Note: The load balancer mentioned in the above real-life incident is a WebRTC-specific stateful load balancer developed from scratch by us only for the purpose of auto-scaling WebRTC media servers. It is known as CWLB and more details about it can be found here.
A media server in a WebRTC infrastructure plays a critical role in scaling a WebRTC call beyond 4 participants. Whenever you join a call that has 8-10 participants or more, know that a media server is doing the hard work behind the scene to provide you with a smooth audio/video experience. If you have a need for building a WebRTC infrastructure and you need to select a WebRTC media server for your use case, then this post is going to help you with enough information to take an informed decision.

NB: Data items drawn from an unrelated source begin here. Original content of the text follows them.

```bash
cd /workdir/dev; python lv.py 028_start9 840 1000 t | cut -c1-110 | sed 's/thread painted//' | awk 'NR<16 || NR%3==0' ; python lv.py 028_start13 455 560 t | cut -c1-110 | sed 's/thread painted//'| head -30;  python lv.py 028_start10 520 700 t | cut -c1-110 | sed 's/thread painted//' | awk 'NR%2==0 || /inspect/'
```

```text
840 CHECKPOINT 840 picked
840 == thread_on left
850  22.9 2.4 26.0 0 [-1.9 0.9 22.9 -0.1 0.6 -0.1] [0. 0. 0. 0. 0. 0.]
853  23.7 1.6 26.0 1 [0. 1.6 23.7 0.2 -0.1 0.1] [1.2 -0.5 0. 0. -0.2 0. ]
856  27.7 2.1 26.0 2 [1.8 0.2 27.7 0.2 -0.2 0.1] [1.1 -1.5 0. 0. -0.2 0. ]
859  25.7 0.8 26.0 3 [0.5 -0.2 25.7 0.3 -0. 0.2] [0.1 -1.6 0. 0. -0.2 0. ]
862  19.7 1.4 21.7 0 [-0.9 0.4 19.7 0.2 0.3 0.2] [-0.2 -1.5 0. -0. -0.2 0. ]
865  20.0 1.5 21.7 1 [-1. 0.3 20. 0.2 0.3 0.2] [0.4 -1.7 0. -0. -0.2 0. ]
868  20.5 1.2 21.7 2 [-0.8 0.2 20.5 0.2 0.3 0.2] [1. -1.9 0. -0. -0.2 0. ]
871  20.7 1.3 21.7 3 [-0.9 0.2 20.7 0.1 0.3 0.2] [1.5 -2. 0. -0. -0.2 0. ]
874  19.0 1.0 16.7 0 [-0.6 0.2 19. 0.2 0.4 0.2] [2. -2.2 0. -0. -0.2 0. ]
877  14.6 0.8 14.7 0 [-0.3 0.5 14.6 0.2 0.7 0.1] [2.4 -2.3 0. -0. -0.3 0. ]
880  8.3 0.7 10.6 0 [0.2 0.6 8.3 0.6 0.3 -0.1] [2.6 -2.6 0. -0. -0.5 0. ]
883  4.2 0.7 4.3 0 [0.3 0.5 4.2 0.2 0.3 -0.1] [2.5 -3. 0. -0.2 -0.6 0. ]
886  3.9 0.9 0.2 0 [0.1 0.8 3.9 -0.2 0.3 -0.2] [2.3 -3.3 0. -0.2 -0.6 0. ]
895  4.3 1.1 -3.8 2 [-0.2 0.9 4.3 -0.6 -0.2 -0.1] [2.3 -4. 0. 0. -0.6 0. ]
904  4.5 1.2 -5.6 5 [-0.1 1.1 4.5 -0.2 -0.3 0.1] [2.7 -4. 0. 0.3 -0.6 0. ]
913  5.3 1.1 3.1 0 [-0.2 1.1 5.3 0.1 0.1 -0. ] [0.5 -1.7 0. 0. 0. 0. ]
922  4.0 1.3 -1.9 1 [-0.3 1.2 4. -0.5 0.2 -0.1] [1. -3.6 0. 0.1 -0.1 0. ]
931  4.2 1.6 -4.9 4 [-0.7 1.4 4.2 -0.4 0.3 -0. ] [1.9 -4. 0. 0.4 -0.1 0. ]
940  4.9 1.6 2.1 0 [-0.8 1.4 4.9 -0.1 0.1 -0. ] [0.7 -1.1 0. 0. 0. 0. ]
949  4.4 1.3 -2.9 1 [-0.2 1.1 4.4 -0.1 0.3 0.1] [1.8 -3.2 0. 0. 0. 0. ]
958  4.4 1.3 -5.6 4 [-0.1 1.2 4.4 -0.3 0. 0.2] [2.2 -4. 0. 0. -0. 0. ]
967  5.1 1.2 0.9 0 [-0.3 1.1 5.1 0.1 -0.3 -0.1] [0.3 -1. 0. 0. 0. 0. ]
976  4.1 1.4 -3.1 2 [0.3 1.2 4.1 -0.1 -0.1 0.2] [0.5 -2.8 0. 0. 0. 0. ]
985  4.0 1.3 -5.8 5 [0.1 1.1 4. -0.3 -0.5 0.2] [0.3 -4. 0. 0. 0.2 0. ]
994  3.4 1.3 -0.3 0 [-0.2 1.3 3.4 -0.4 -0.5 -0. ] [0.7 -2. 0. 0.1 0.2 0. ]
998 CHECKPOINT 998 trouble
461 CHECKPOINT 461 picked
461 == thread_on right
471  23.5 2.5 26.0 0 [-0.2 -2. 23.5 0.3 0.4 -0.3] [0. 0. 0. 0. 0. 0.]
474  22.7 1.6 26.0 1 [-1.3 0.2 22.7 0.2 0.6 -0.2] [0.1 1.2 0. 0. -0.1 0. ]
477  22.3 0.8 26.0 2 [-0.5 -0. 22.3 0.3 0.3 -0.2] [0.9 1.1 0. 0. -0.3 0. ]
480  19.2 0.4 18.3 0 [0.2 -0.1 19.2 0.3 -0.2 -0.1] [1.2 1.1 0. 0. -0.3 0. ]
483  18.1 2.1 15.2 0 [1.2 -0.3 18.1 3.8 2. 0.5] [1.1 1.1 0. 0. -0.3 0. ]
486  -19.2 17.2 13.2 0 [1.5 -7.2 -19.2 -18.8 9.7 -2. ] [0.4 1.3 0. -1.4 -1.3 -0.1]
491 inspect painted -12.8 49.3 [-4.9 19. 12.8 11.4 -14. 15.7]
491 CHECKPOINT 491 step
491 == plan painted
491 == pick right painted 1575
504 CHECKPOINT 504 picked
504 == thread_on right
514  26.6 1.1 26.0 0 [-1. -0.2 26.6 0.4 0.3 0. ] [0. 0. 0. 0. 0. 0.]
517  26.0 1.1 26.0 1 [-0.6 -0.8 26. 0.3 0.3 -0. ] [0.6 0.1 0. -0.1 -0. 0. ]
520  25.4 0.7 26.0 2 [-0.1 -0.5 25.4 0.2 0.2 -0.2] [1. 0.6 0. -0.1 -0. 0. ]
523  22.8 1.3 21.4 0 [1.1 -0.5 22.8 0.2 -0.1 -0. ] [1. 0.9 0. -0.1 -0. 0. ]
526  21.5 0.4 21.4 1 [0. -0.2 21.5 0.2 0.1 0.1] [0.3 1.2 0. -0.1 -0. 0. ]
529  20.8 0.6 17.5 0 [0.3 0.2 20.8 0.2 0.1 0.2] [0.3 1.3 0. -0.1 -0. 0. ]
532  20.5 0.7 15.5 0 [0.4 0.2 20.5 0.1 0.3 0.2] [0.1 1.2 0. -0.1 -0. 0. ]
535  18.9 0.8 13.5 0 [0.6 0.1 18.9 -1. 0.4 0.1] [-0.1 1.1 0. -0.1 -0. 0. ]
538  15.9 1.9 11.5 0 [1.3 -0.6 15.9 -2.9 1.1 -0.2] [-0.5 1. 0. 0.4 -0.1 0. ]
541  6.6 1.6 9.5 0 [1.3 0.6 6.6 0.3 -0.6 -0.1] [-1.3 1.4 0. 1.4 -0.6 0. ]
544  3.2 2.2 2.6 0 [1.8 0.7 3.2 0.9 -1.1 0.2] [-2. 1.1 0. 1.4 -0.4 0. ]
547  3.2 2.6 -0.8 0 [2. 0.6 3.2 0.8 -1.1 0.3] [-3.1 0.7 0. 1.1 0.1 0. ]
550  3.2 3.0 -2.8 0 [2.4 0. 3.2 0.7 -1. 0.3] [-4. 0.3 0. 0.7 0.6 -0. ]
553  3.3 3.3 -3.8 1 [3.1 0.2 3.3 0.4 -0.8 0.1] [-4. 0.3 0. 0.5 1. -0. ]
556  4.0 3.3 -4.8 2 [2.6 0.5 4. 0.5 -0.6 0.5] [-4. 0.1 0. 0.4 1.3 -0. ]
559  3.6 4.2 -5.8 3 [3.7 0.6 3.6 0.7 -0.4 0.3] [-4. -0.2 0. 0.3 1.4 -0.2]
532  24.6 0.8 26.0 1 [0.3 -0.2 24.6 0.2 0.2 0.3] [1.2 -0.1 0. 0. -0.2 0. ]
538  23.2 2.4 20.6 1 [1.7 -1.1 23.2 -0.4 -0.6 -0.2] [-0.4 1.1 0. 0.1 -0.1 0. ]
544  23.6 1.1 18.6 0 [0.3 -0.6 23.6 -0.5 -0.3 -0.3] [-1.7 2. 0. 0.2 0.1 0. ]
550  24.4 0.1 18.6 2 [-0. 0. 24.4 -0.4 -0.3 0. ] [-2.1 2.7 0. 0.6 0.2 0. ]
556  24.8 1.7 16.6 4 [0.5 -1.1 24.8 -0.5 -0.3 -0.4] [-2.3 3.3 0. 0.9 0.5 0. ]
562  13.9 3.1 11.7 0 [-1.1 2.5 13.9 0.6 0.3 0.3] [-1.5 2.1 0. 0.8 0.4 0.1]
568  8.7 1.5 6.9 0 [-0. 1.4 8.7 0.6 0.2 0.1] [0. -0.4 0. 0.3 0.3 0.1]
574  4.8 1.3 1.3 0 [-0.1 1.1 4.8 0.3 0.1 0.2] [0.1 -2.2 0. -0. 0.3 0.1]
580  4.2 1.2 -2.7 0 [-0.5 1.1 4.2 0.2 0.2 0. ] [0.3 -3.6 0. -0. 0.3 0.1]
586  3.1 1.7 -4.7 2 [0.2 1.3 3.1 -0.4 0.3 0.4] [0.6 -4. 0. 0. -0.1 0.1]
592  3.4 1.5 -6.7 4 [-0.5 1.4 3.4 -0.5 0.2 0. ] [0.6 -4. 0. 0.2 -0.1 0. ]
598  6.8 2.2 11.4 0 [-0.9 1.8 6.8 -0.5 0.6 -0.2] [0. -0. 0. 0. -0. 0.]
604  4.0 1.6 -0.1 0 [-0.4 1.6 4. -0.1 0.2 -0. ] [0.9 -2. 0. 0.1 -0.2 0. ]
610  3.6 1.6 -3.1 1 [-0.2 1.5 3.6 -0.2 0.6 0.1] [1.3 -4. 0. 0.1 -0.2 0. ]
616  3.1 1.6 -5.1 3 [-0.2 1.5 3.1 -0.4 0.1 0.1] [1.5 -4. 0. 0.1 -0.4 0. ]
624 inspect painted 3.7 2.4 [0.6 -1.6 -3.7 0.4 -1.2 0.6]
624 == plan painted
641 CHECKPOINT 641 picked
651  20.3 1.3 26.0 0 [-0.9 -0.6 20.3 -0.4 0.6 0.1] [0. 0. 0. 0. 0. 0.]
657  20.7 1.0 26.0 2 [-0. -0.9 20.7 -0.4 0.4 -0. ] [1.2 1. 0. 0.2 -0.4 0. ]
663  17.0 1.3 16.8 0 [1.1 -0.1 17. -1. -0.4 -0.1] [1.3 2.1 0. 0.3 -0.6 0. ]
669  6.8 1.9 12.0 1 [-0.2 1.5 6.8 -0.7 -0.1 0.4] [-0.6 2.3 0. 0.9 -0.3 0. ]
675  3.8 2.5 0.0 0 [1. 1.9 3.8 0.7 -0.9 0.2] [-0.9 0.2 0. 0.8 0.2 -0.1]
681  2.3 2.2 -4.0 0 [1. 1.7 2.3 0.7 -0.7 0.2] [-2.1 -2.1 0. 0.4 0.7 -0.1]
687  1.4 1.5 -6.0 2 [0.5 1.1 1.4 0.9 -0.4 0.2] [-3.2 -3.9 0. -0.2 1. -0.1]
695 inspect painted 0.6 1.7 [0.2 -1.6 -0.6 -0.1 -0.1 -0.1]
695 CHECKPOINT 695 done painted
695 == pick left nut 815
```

Why and When a WebRTC Media Server is required?
A WebRTC Media Server is a critical piece of software that helps a WebRTC application distribute audio/video streams to all the participants of an audio/video meeting. Without them, creating a large audio/video call beyond 4 users would be a highly difficult task due to the nature of WebRTC calls. WebRTC calls are designed for real-time use cases (<1 second of delay between the sender and receiver of an audio/video stream). In this case, a user sending his/ her audio/video streams has to send the streams to all the participants who are joining the conference for viewing it in real-time, so that a real conversation can happen. Imagine a call with 10 people, where everybody is sending his / her audio/video stream to rest 9 people(other than himself/herself) so that they can view it in real time. Let’s do some maths to find out some interesting details.
When a user joins an audio-video call that is running on WebRTC, he/she can share either audio/video/screen or all of them together.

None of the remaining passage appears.